ZLIF also has two transport-level hardening properties enforced by the binding (zlib_stream/zlib_stream.c):

• Decompression-bomb cap. Each inflate call caps decompressed output at 4 MiB. Exceeding the cap raises a Lua error which the inbound inflate stage propagates as the pipeline's overflow signal, and core/server.lua's read loop closes the connection. A 1 KB compressed payload that expands to GiB on the wire cannot drive runaway memory usage on the hub.
• Malformed-input close. zlib Z_DATA_ERROR / Z_NEED_DICT on a corrupted compressed stream is also surfaced as overflow; the hub closes rather than continuing on poisoned state.

luadch bundles all native dependencies as source.
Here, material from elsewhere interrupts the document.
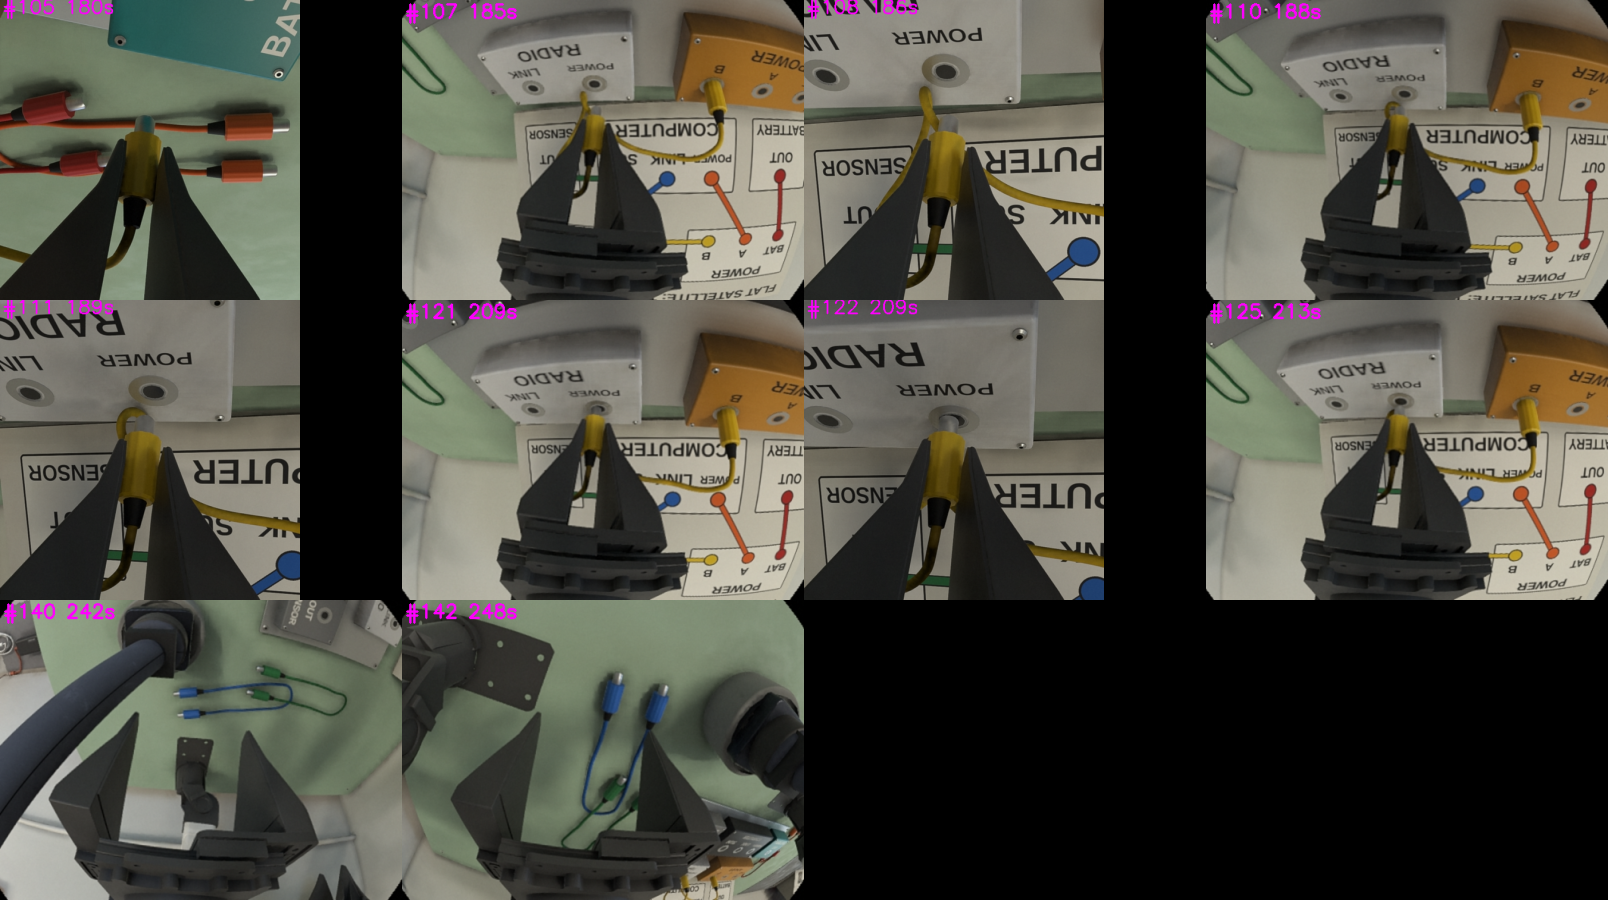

Operators should subscribe to upstream releases:

• Lua - currently 5.4.8
• LuaSec - currently 1.3.2
• LuaSocket - currently 3.1.0
• aiq/basexx - vendored from v0.4.1, upstream essentially abandoned
• OpenSSL - linked dynamically; find_package(OpenSSL 3.0 REQUIRED) enforces the floor
• zlib - linked dynamically; find_package(ZLIB REQUIRED). Used by the zlib_stream ADC-EXT ZLIF binding (Phase 8 S4b); only matters at runtime when zlif_enabled = true

Quarterly checklist: query osv.dev and the GitHub Advisory Database for each of the above. Record the bundled SHA / version of every dep in docs/BUILDING.md so audits compare to a written truth, not to greps.

Open a private security advisory at https://github.com/luadch-ng/luadch/security/advisories/new rather than a public issue, especially for issues that:

• enable RCE without prior authentication
• bypass auth or login throttling
• leak master.key, plaintext credentials, or TLS keys

Public issues are fine for findings that are already documented in docs/phases/PHASE_7_FINDINGS.md or that require operator misconfiguration to exploit (e.g. a world-readable master.key because the operator skipped §4).

A future phase may re-audit. Until then, this file plus PHASE_7_FINDINGS.md is the security baseline for v3.0.x.